Cognitive cybersecurity, the discipline best able to protect organizations from hackers


In February 2021, the State announced a billion-euro cyber-threat plan to respond to the increase in the number of cyberattacks affecting French organizations. Despite increasing budgets dedicated to cybersecurity, 52% of SMEs were victims of at least one cyberattack in 2021.

If attacks of a technological nature can be countered by protection solutions, attacks by social engineering are much more difficult to prevent and their increase is worrying. Employees are skillfully manipulated by hackers and are the cause of the success of cyberattacks in more than 90% of cases.

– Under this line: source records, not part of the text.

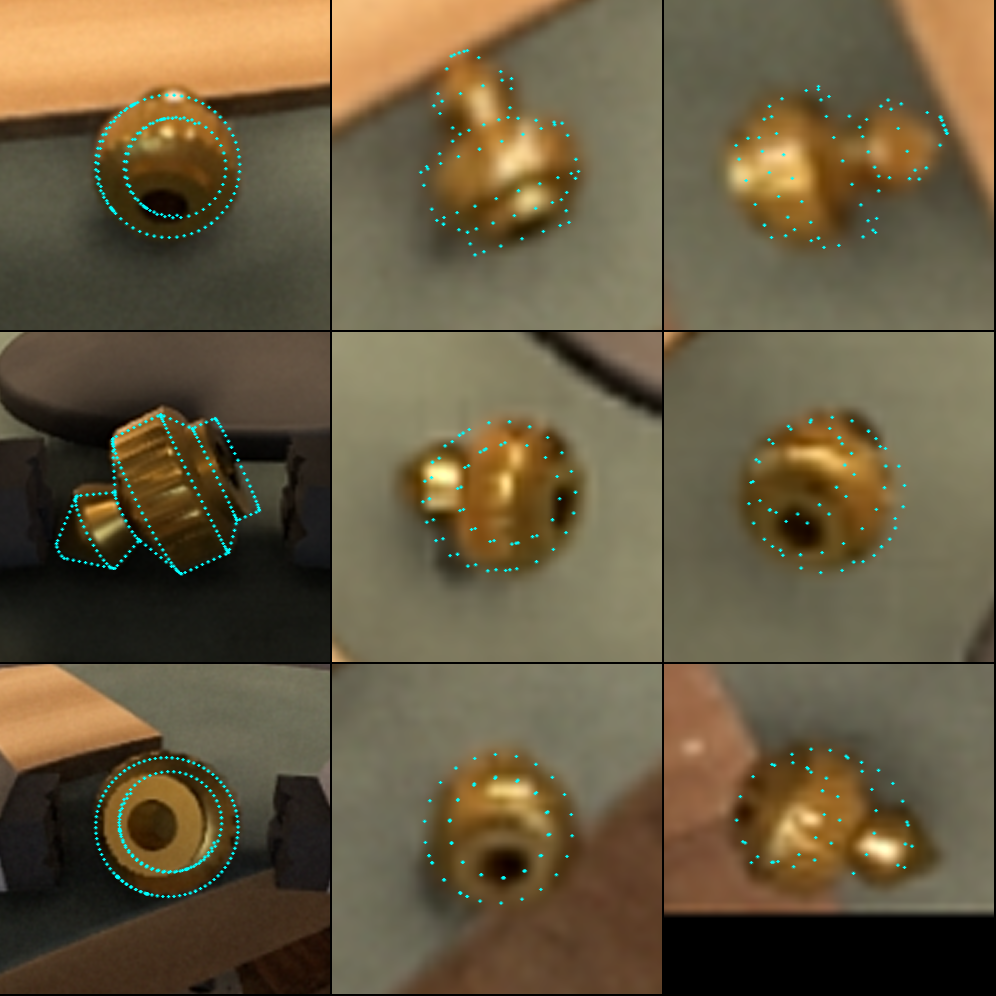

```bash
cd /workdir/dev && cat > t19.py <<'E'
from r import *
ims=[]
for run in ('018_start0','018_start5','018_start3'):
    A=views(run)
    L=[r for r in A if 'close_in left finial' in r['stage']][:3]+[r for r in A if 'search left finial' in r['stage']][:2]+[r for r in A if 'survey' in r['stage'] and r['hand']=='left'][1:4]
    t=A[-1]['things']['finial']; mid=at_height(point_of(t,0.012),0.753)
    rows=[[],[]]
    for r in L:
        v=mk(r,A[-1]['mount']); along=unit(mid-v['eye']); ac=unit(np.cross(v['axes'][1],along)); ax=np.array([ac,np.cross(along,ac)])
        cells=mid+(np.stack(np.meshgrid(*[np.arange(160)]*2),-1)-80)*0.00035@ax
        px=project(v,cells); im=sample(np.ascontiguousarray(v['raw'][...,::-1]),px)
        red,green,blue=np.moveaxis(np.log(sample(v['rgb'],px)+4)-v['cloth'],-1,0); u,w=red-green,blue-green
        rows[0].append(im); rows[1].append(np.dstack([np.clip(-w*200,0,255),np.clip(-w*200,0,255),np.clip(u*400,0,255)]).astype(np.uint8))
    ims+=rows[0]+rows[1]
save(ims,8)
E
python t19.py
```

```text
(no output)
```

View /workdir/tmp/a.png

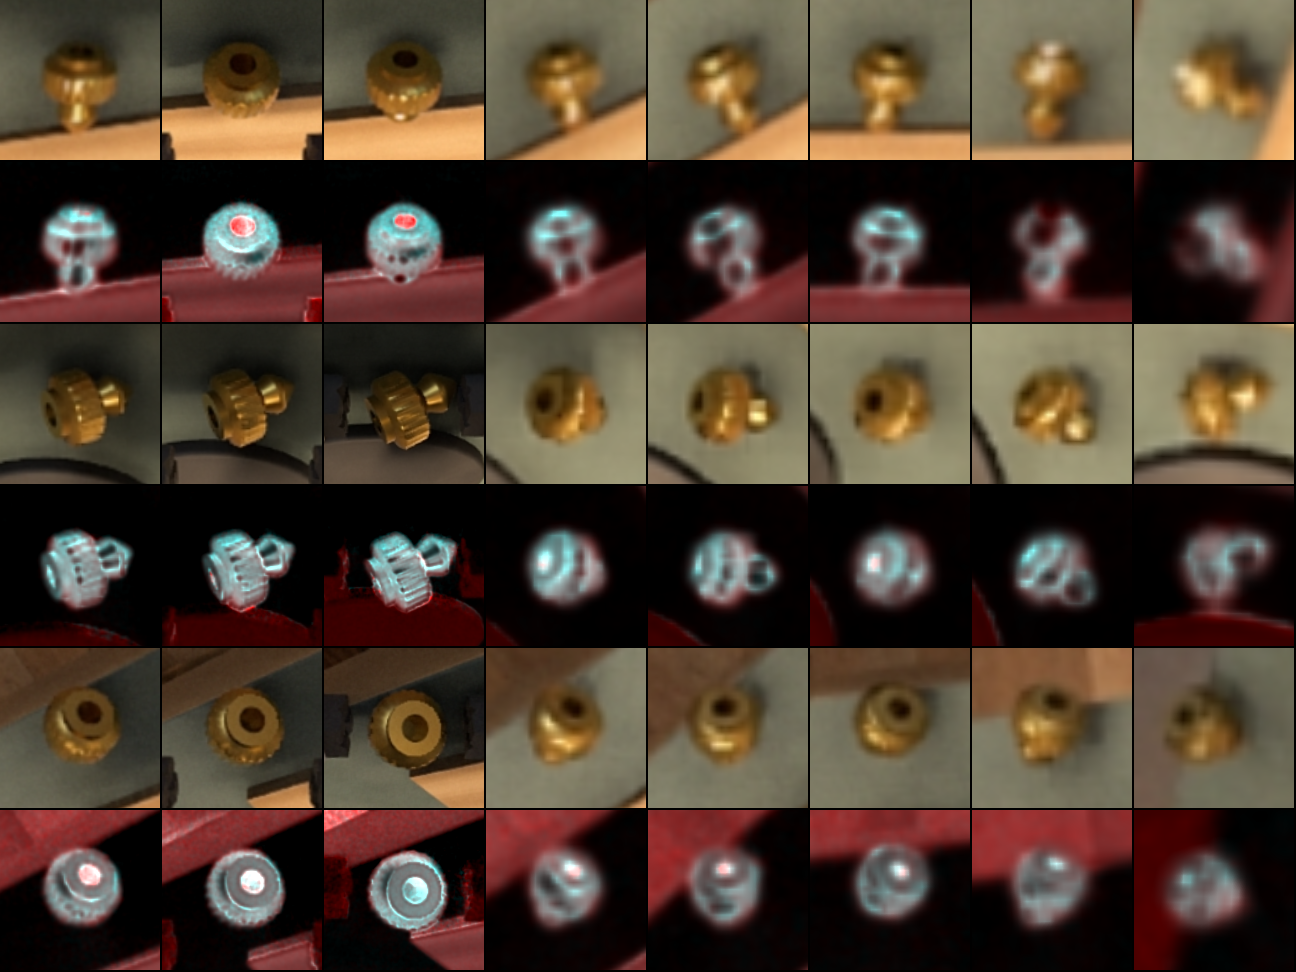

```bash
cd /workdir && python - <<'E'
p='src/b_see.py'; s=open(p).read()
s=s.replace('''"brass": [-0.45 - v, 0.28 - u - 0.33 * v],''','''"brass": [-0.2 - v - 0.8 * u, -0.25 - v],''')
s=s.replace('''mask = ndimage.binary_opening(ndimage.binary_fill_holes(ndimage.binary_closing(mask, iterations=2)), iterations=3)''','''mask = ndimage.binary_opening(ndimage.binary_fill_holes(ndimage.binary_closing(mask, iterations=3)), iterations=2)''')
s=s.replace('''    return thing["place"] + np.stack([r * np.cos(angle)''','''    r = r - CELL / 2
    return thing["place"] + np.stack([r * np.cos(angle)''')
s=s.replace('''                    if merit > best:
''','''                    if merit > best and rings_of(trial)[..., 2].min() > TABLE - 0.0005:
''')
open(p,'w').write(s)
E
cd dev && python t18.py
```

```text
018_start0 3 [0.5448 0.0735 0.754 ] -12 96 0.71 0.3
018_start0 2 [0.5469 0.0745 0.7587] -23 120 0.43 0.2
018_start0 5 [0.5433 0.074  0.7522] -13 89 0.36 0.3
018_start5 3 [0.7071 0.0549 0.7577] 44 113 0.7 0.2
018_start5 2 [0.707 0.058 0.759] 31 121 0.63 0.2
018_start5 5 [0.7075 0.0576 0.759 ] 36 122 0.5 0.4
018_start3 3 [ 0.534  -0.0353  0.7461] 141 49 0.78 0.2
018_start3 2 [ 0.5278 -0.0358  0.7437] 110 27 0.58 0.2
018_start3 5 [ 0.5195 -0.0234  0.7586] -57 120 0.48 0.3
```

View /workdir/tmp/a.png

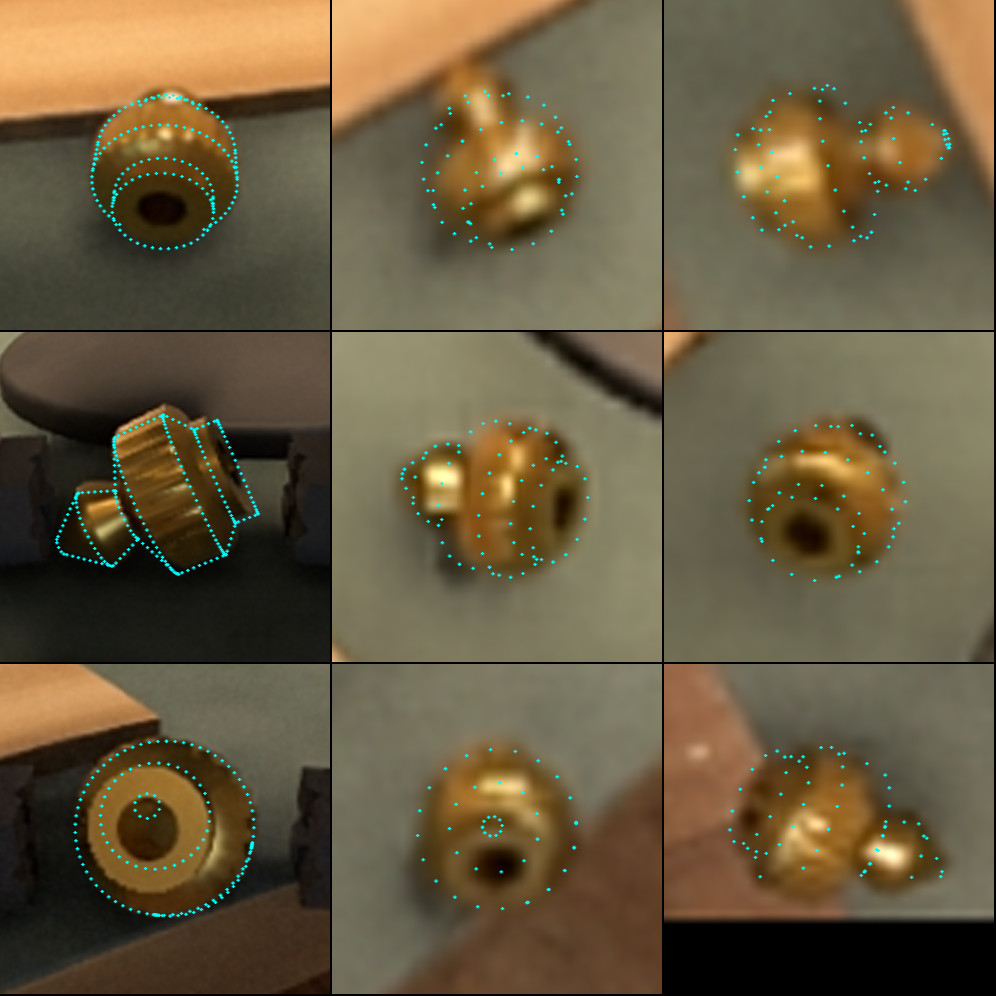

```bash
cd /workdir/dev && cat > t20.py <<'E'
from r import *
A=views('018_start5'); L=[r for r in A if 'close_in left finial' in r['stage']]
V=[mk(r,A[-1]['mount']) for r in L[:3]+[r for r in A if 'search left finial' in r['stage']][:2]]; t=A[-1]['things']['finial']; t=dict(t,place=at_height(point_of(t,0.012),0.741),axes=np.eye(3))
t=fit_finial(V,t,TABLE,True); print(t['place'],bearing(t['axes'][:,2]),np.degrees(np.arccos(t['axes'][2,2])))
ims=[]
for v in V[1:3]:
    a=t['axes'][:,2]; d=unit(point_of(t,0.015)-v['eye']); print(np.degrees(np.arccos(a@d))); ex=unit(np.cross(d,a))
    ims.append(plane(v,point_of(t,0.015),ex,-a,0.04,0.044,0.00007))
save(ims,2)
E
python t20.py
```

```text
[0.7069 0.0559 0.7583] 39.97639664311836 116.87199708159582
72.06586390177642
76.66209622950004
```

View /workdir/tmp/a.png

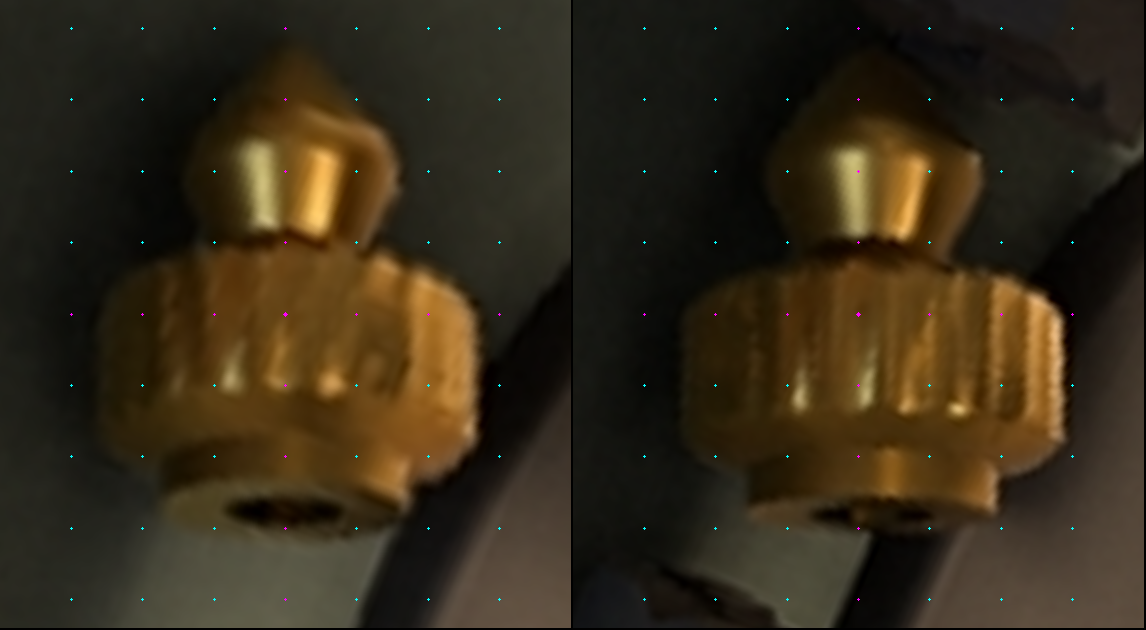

And yet, despite this reality, most organizations rely only on technology and push the human factor, the main flaw of organizations, into the background. To have a chance of stopping the exponential curve of cyberattacks, a paradigm shift must take place to finally approach cybersecurity from a neuroscientific angle.

Three cognitive factors are mainly exploited by hackers

Social engineering cyberattacks are computer attacks that exploit psychological and human flaws and weaknesses by trying to persuade an individual (a victim) to act as intended, according to a malicious and effective scenario at the same time. These computer attacks exploit weaknesses in human interactions and behavioral and cultural constructs.

They occur in many forms such as “phishing”, “CEO fraud”, or “sock puppets” on social networks. Three factors have been identified as influencing the vulnerability of employees: stress, reduced vigilance and excessive workload.

These factors lead the employee to an effect of “attentional tunneling”: attention is visually focused on some of the elements that are offered on the screen and the employee will be less attentive to other elements that could alert him, such as ‘spelling. These attacks are often personalized according to the interests of the collaborator and his digital history.

Identify the cognitive biases of each employee to train effectively

Little research has been conducted on the cognitive approach to “cyber-maliciousness”. However, they would make it possible to accelerate the understanding of the neurological and psychological mechanisms that make us fall into the trap of cyberattacks. A whole field opens up to the study of the cognitive biases involved in analyzing and evaluating the profiles of individuals and their personality traits.

Once these profiles (“psychotypes”) have been identified, employee awareness and training could be individualized in order to be more effective. Exploiting the neurocognitive flaws of each individual, they will materialize in the form of ultra-personalized e-mail attack simulations, often built with personal data present on the Internet. Once fallen into the trap, the collaborator will be much more receptive to learning. He will be able to follow a condensed and contextual training which will take up the elements of the attack by explaining to him in particular the “psychological” reasons for which he did not manage to thwart it.

In 1974, research in psychology and economics by Kahneman & Tversky gave birth to Behavioral Economics. In 2004, the studies of McClure and Read Montague, neuroscientists, revolutionized traditional marketing by discovering neuromarketing, subsequently declined in neuro-communication, neuro-advertising, neuro-finance, etc.

In 2022, we are witnessing a major paradigm shift in the field of cybersecurity from which arises a new discipline: cognitive cybersecurity. Just as in the fields of economics, marketing and finance, neuroscience is today the scientific discipline best able to develop the cybersecurity sector to better protect employees and make organizations less vulnerable and more resilient.